3. “Time and Materials” by Robert Hass (2007)
This book won the Pulitzer last year. The particular brilliance of Robert Hass’s poems comes from an astonishing erudition regarding the history of not only poetry in English but in other languages. For years he worked with Czeslaw Milosz, the Nobel Prize-winning Polish poet as his translator, and Hass’s translations of Japanese haiku are indispensable. But that may seem misleading. In no way is his work stiff or numbed by abstract thinking. Instead it is astonishingly resourceful and always fundamentally concerned with human cares, the human moment.

4. “It Is Daylight” by Arda Collins (2009)
Collins won this year’s prestigious Yale Younger Poets Prize. This is a haunting, strange work. The verse is relatively restrained, belying a psychological torque that is immediately accessible and unforgettable. It is rare for work that posits itself on deep isolation to be so welcoming.

5. “The Shadow of Sirius” by W.S. Merwin (2008)
A standout book from a poet of immense accomplishment throughout a long career.

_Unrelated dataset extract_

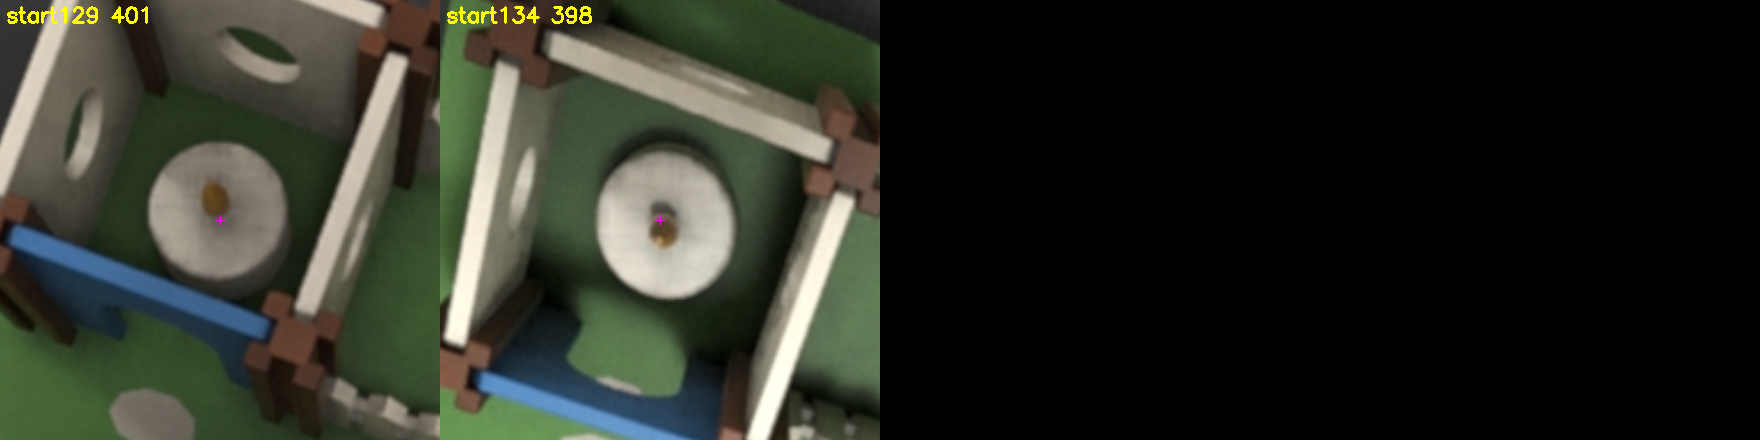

Merwin has created his own poetic vernacular that is deeply spiritual without recourse to the assumptions of piety or conventional religion. His unpunctuated lines seem to come to us from a prophetic source yet, because of their quiet companionability and saturation of emotion, seem to be coming from someone right beside us at the same time.

6. “The Most of It” by Mary Ruefle (2008)
Profoundly idiosyncratic and informed by a truly delightful sensibility, these prose pieces–are they prose poems, short essays, journal entries, very short stories? Yes, yes, yes, yes. They demonstrate an imaginative liveliness and fetching nimbleness even as they address sad matters indeed. The writing never neglects to entertain us. Nonetheless, it convinces us in each sentence of the molten nature of human thought, and the fragile volatility of the heart.